Connected customers are concerned about the health and well being of an entire brand, not just marketing. A mature and successful social brand is one that measures the information and content needs of its community of customers, then enables people from across the organization to become appropriately involved. Marketing’s role in that ecosystem is to be the grand keeper of customer needs. Because of their nearly unlimited access to real-time data, ideally no one should know more about what a customer needs than the marketing department.

With all due respect to us marketers, the questions customers have for brands are rarely marketing related. The answers originate in other departments, like customer service, product design and development, legal and contracts, and the executive suite. If we are to assume this to be true, then it is marketing’s responsibility to articulate and evangelize the common business successes all will enjoy by providing real answers to these very important people we call customers. Marketing’s role is to shepherd external audiences to internal experts, and ensure that the desired outcomes are hit. And in the world of brand advocacy, marketing’s successes should result in a steady flow of highly qualified and educated customers advocating for you in their own words to their network of peers, both in person and online.

Modified metric: Cross-departmental involvement in communications and support. (Measured by percentage of customer inquiries addressed by individual departments, followed by sentiment scores by those addressed audience segments.)

3. Audience involvement is a better metric than brand volume.

So far, I’ve addressed two areas where brands must rally — first, attracting the right audiences, and second, involving the organization as a whole. Both are critical.
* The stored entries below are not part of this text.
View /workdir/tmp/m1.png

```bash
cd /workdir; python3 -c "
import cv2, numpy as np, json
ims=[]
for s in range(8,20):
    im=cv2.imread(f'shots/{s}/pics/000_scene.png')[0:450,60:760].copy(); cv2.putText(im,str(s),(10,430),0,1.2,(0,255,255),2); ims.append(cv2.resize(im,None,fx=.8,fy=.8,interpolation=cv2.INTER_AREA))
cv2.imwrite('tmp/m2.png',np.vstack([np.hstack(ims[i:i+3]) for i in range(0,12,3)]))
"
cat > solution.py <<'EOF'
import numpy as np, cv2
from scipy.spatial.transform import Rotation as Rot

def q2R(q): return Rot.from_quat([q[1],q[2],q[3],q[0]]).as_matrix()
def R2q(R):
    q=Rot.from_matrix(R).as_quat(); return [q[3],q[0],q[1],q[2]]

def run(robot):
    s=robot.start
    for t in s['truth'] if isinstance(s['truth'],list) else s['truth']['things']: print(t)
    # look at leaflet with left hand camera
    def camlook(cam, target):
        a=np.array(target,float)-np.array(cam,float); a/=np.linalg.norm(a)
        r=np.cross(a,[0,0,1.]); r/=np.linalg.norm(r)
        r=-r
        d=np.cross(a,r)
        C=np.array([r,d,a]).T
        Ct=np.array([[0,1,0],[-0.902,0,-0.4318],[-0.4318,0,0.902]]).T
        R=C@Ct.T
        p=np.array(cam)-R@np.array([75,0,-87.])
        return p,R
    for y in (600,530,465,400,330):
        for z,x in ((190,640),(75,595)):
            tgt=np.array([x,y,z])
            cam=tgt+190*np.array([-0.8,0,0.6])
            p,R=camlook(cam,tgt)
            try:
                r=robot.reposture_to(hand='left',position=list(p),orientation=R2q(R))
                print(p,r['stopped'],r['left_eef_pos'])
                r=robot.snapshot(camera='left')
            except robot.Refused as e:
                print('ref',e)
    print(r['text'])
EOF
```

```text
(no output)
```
Yet, little matters if the outcome of your efforts results in low customer appeal. How do we measure appeal?

A variety of factors will indicate that a brand is truly connecting with its most important people.

  • Are they creating compelling content on their own? Meaning, are they telling their own first-person accounts of their experiences with you?
  • Are they providing accessible feedback for how they expect and desire a brand to be better, either through product iterations or service levels?
  • Are they coming to bat for in third-party conversations where a brand is being considered against its competitors?

None of these outcomes will occur on a large scale unless customers believe a brand will actually listen and respond. But let’s be careful. Responding is not just “We’ve heard you.” Responding is much more meaningful when a brand actually makes changes to its products and service as a result of real people making real recommendations. Too often, because social media efforts are centralized under marketing and public relations, a brand’s response to customer inquiries are relatively shallow. “Thanks for your feedback.” Or, “We love it when our customers talk to us!” These are quite meaningless unless followed with a promise of change. A response that is really a non-response is as frustrating as saying nothing at all.

Modified metric: Percentage of content created by customers vs. the brand. The percentage of positive or constructive customer content should continually grow, indicating a stronger brand affinity and likelihood for true advocacy.

Your 2014 is in front of you. You have the choice to rinse and repeat old metrics and methods only to find you’re back in the same place. Or you can hold yourself and your organization accountable to new measures and standards. Those articulated here are just a few that we have found to have great consequence on building and sustaining better marketing and better businesses.

Andrew Eklund is the founder and CEO of Ciceron.